Why Theories of National Income Based on Accounting Identities Are Nonsensical and Error-Ridden, Part I

I have had occasion to make many references in the past to Richard Lipsey’s wonderful article “The Foundations of the Theory of National Income” which was included in the volume Essays in Honour of Lord Robbins. When some 40 years ago, while a grad student at UCLA, I luckily came upon Lipsey’s essay, it was a revelation to me, because it contradicted what I had been taught as an undergrad about the distinctions between planned (ex ante) investment and savings, and realized (ex post) investment and savings. Supposedly, planned investment and planned savings are equal only in equilibrium, but realized investment and savings are always equal. Lipsey explained why the ex ante/ex post distinction is both incorrect and misleading. In this post I want to begin to summarize some of the important points that Lipsey made in his essay.

Lipsey starts with a list of seven erroneous propositions commonly found in introductory and intermediate textbooks. Here they are (copied almost verbatim), grouped under three headings:

I The Static Model in Equilibrium

1 The equilibrium of the basic Keynesian model is given by the intersection of the aggregate demand (i.e., expenditure) function and the 45-degree line representing the accounting identity EY.

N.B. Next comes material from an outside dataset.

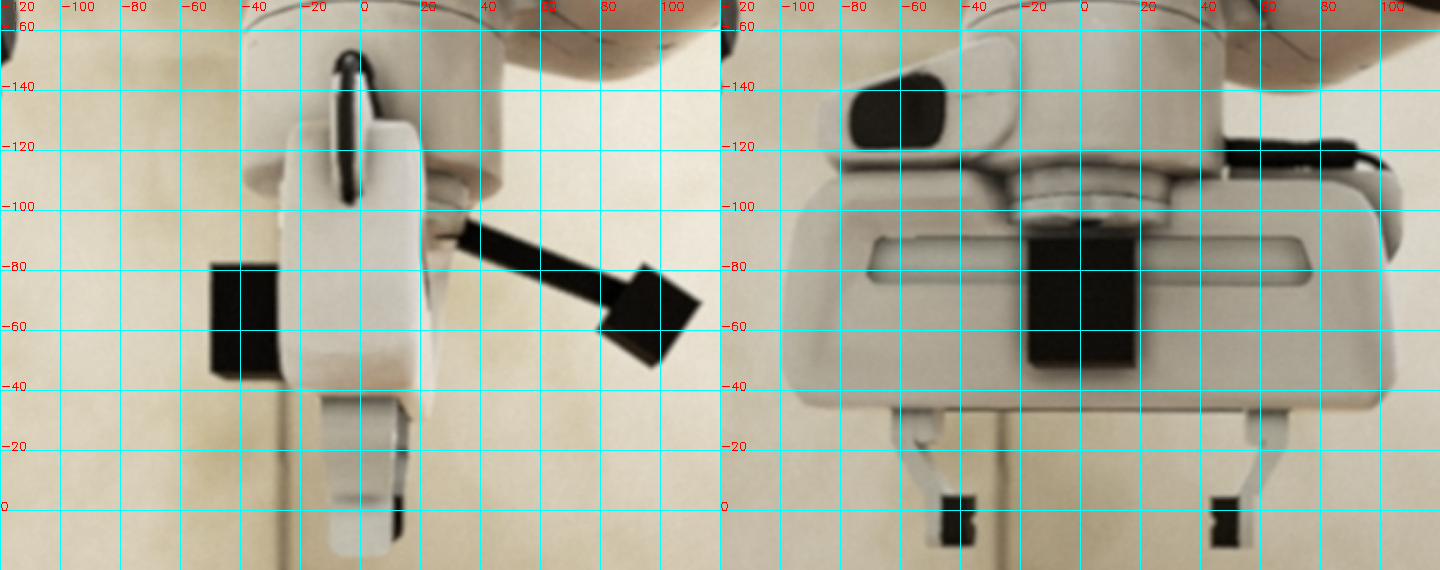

II The Static Model in Disequilibrium

2 Although people may try to save different amounts from what people try to invest, savings can’t be different from investment; realized (ex post) savings necessarily always equals realized (ex post) investment.

3 Out of equilibrium, planned savings do not equal planned investment, so it follows from (2) that someone’s plans are being disappointed, and there must be either unplanned savings or dissavings, or unplanned investment or disinvestment

4 The simultaneous fulfilment of the plans of savers and investors occurs only when income is at its equilibrium level just as the plans of buyers and sellers can be simultaneously fulfilled only at the equilibrium price.

III The Dynamic Behavior of the Model

5 Whenever savers (households) plan to save an amount different from what investors (business firms) plan to invest, a mechanism operates to ensure that realized savings remain equal to realized investment, despite the attempts of savers and investors to make it otherwise. Indeed, this mechanism is what causes dynamic change in the circular flow of income and expenditure.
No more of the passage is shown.